Il passaggio a un’improvvisazione di Pina Bausch, basata sulla sua opera “Café Müller” del 1978, viene avviato da lei che si spoglia silenziosamente. L’immersione in quella fragile figura, che danza nuda davanti al pubblico al suono del “Lamento di Didos” di Henry Purcell, è uno dei momenti più impressionanti dell’intera performance. Il modo in cui la fragilità del corpo umano e della sua anima diventano visibili e tangibili allo stesso tempo dispiega un’incredibile magia emotiva. Che grande differenza con il pomposo pezzo “Full Moon” dello stesso coreografo. Se si volesse spiegare in modo vivido che l’impegno tecnico non deve necessariamente essere correlato al movimento emotivo del pubblico – questi due brani ne sarebbero un esempio da manuale.
Che grande, grande idea sostituire questa coreografia della Bausch con la canzone “Diamond” di Rihanna. Dotata di un ritmo pulsante e di una spinta vitale, la musica da sola travolge il pubblico in pochi istanti. Il corpo ancora nudo ora non ha assolutamente nulla di fragile, ma irradia pura energia vitale, sfrenata gioia di vivere e pura potenza di danza. Tanto che si vorrebbe ballare insieme a lei.

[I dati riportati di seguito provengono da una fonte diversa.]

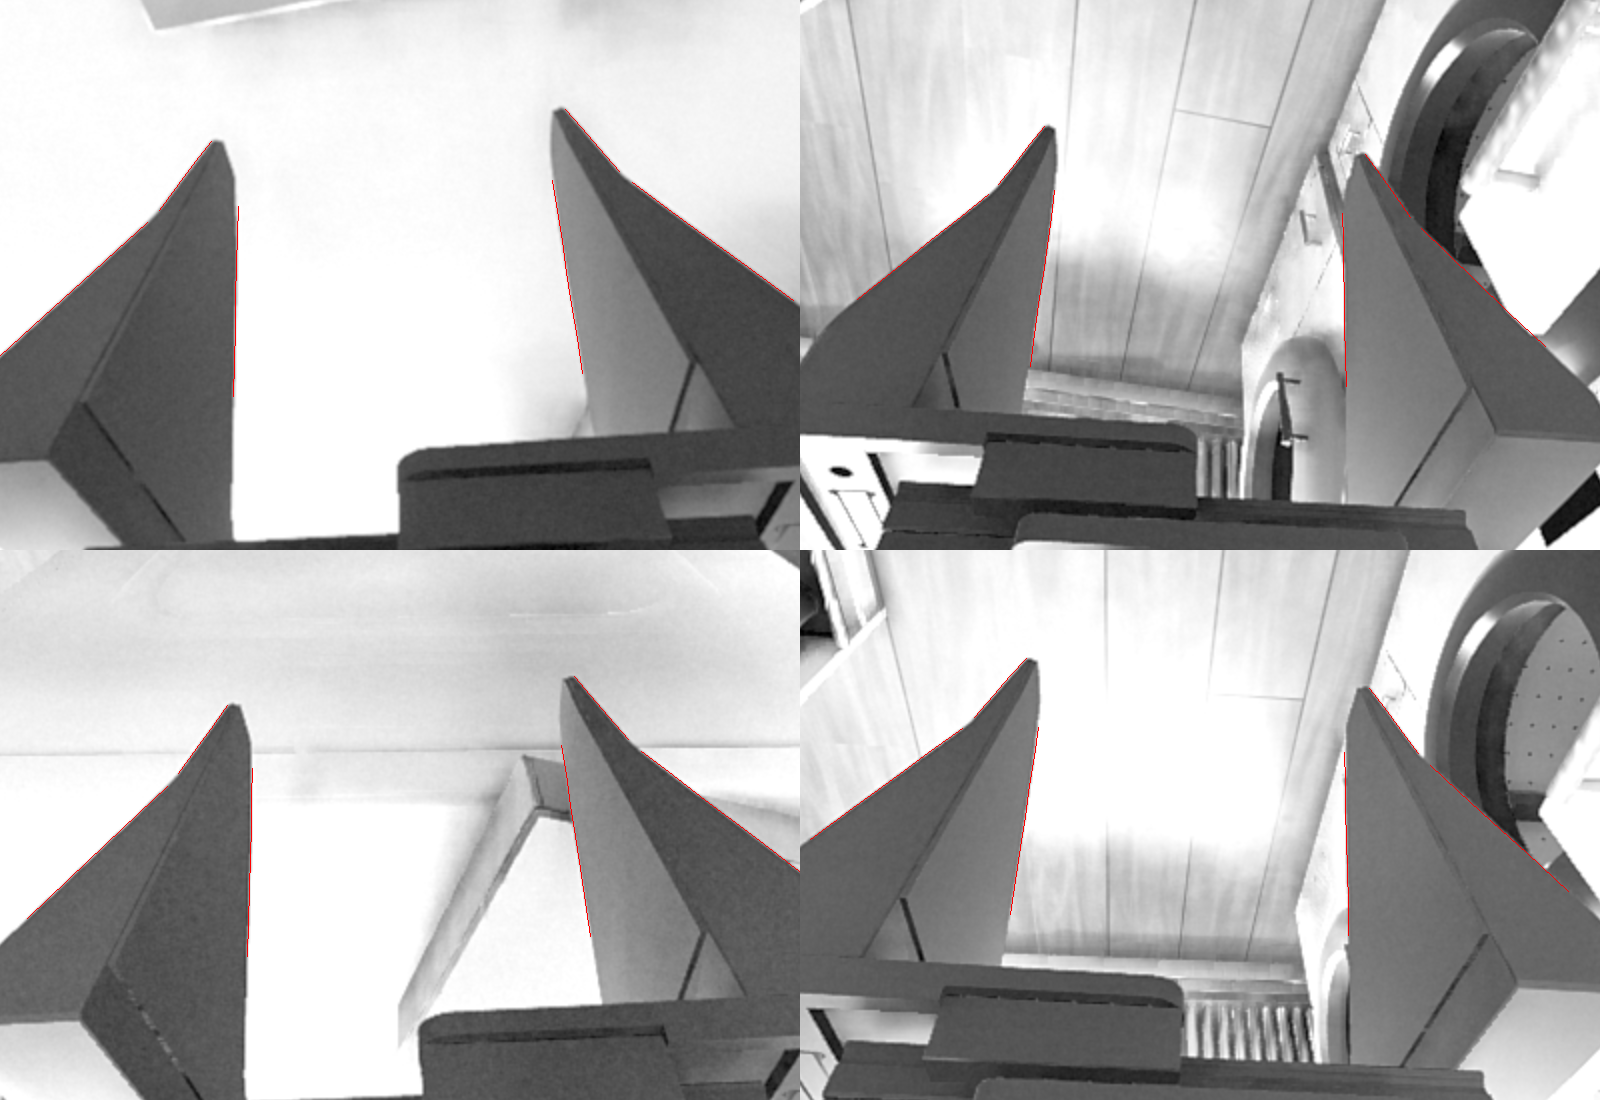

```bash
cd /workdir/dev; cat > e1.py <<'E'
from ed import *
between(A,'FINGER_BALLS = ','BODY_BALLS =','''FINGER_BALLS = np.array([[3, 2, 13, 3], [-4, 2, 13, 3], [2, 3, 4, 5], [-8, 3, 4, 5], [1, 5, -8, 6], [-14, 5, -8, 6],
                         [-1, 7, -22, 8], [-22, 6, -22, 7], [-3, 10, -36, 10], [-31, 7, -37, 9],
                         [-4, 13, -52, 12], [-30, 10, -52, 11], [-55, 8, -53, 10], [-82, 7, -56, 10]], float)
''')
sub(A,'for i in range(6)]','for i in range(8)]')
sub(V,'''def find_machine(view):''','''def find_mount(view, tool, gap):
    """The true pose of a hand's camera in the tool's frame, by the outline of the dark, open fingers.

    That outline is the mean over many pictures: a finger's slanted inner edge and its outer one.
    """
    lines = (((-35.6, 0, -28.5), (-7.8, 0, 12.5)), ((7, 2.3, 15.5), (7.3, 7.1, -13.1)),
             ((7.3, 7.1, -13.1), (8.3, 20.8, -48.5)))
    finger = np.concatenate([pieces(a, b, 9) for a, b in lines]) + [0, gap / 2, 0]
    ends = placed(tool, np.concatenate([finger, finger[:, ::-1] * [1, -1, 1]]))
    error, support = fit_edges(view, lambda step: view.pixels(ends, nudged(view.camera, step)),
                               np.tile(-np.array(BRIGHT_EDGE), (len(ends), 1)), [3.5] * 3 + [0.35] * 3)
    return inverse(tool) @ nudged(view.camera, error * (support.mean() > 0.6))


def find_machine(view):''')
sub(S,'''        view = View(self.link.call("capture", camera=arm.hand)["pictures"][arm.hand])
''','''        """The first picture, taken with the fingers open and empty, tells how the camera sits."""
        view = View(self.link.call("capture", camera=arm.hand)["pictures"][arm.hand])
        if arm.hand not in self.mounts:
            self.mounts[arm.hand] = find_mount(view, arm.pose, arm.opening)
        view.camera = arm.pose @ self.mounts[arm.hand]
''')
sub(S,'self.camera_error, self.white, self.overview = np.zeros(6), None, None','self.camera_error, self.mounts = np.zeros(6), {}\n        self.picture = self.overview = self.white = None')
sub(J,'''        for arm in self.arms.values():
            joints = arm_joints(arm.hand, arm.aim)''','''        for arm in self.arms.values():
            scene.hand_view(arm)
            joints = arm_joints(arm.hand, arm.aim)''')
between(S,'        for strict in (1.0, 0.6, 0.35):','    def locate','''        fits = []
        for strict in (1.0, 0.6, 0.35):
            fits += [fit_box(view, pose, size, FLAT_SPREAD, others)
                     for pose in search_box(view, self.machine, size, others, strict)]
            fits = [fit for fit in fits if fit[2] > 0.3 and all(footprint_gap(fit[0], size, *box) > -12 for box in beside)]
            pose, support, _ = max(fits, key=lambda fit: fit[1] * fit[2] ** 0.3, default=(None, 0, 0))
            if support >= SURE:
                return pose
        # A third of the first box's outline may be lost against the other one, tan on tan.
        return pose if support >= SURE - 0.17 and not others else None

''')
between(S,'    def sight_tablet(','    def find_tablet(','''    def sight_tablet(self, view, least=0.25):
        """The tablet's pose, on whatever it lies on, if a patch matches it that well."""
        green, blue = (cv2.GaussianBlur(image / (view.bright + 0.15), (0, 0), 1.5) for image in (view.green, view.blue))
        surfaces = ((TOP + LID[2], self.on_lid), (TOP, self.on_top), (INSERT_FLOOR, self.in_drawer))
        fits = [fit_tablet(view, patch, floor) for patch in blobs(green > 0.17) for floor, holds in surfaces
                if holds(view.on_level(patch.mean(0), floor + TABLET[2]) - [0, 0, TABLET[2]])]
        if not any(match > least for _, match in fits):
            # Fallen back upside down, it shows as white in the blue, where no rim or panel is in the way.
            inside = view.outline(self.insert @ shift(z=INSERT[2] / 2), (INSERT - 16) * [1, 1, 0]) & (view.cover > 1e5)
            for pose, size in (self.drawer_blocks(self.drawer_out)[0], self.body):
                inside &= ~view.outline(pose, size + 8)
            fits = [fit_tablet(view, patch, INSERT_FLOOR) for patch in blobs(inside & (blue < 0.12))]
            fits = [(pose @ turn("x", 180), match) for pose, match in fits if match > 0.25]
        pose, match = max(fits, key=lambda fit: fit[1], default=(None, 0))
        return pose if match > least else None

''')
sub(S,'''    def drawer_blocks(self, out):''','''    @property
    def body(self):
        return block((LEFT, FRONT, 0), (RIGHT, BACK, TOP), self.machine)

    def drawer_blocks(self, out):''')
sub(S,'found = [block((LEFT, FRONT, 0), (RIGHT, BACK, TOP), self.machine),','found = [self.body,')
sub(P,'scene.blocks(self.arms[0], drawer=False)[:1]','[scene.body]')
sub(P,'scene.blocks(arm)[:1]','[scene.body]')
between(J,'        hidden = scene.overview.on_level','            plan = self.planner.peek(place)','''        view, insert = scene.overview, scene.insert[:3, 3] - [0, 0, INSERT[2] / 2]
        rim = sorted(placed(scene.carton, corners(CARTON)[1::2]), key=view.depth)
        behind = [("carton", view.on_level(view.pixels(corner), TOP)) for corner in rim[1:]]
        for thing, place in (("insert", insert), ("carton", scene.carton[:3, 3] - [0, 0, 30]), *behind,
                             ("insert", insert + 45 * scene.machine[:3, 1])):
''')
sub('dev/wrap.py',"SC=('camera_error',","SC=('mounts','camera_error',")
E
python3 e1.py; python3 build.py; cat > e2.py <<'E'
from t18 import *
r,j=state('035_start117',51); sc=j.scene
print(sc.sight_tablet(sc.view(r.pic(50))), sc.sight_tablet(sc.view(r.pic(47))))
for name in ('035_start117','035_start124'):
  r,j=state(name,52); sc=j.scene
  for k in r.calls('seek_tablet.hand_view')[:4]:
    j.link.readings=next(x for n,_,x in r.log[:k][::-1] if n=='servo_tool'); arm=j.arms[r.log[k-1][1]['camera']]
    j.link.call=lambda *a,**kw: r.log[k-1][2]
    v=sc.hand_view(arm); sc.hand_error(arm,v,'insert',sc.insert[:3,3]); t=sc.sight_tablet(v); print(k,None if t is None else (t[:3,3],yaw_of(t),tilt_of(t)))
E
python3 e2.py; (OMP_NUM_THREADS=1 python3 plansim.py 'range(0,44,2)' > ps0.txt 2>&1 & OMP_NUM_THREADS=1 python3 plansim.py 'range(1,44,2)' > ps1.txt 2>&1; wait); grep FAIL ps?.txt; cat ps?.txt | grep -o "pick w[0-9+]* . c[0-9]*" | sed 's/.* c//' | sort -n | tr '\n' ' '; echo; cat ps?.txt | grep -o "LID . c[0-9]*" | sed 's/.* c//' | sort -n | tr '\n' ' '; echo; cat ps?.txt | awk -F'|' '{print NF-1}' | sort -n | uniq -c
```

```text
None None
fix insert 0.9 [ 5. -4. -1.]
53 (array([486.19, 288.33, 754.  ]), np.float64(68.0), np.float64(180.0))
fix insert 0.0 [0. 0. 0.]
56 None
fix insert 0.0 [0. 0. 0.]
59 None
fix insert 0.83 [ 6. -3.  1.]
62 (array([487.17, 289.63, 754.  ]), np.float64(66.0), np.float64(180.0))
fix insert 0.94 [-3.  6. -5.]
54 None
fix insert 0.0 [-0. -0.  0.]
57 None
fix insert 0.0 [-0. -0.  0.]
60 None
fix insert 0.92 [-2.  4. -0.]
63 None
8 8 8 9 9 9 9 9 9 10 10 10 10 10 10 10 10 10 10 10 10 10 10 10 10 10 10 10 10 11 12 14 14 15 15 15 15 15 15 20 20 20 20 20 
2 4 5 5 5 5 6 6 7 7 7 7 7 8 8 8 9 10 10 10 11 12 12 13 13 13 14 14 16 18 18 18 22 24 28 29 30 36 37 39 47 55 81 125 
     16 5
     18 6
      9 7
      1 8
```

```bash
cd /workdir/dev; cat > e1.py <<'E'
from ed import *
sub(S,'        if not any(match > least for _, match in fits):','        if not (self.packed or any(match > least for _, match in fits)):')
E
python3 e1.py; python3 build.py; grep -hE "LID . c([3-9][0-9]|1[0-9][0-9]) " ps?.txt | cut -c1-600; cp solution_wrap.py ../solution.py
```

Dopo uno studio intensivo della mimica, dedicato al gran maestro di Butho Ono Kazuo, in cui l’interprete può mostrare la sua fortissima espressività mimica, finisce nella performance di danza contemporanea. Per questo, seduta sul palco con un computer portatile sulle ginocchia, descrive un video di YouTube, il cui contenuto riproduce solo testualmente. Tuttavia, “Balli per un’attrice” non sarebbe una produzione di Jérôme Bel se lui stesso non rispondesse con molto umorismo alla resa di danza puramente verbale-riflessiva con il prossimo “numero di John Travolta”. Il modo in cui Jolente De Keersmaeker inizia a ballare lentamente con la famosa “scena della Febbre del Sabato Sera” durante la sua descrizione, entrando progressivamente in sintonia con essa, è semplicemente sorprendentemente divertente.
Il fatto che aggiunga una coreografia autoprogettata alla musica rinascimentale con un ritmo forte e ripetitivo e un’atmosfera meridionale completa l’esibizione in modo riuscito e ancora una volta molto intelligente. Quanto è forte il contrasto che Keersmaeker esprime con la sua prova di balletto classico all’inizio e la sua coreografia potente e lussuriosa alla fine di “Danze per un’attrice”! Con questa sua coreografia, ha visibilmente raggiunto un punto in cui si può credere che la danza sia qualcosa che piace anche a lei, e che sembra addirittura essere nel suo sangue. Attraverso la sua geniale protagonista Jolente De Keersmaeker, l’opera di Bel rivela ciò che in realtà è un’intuizione profondamente semplice: la danza è un mezzo di espressione umana che ognuno può e viene incoraggiato a modellare secondo le proprie esigenze. Che voglia riprodurre esattamente una determinata coreografia, ballare un’improvvisazione su di essa o realizzare le proprie idee – tutto è possibile, tutto è desiderato, nulla è vietato. Che meravigliosa intuizione anche per le persone che lavorano con questo mezzo da decenni. Merci Jolente e chapeau Jérôme.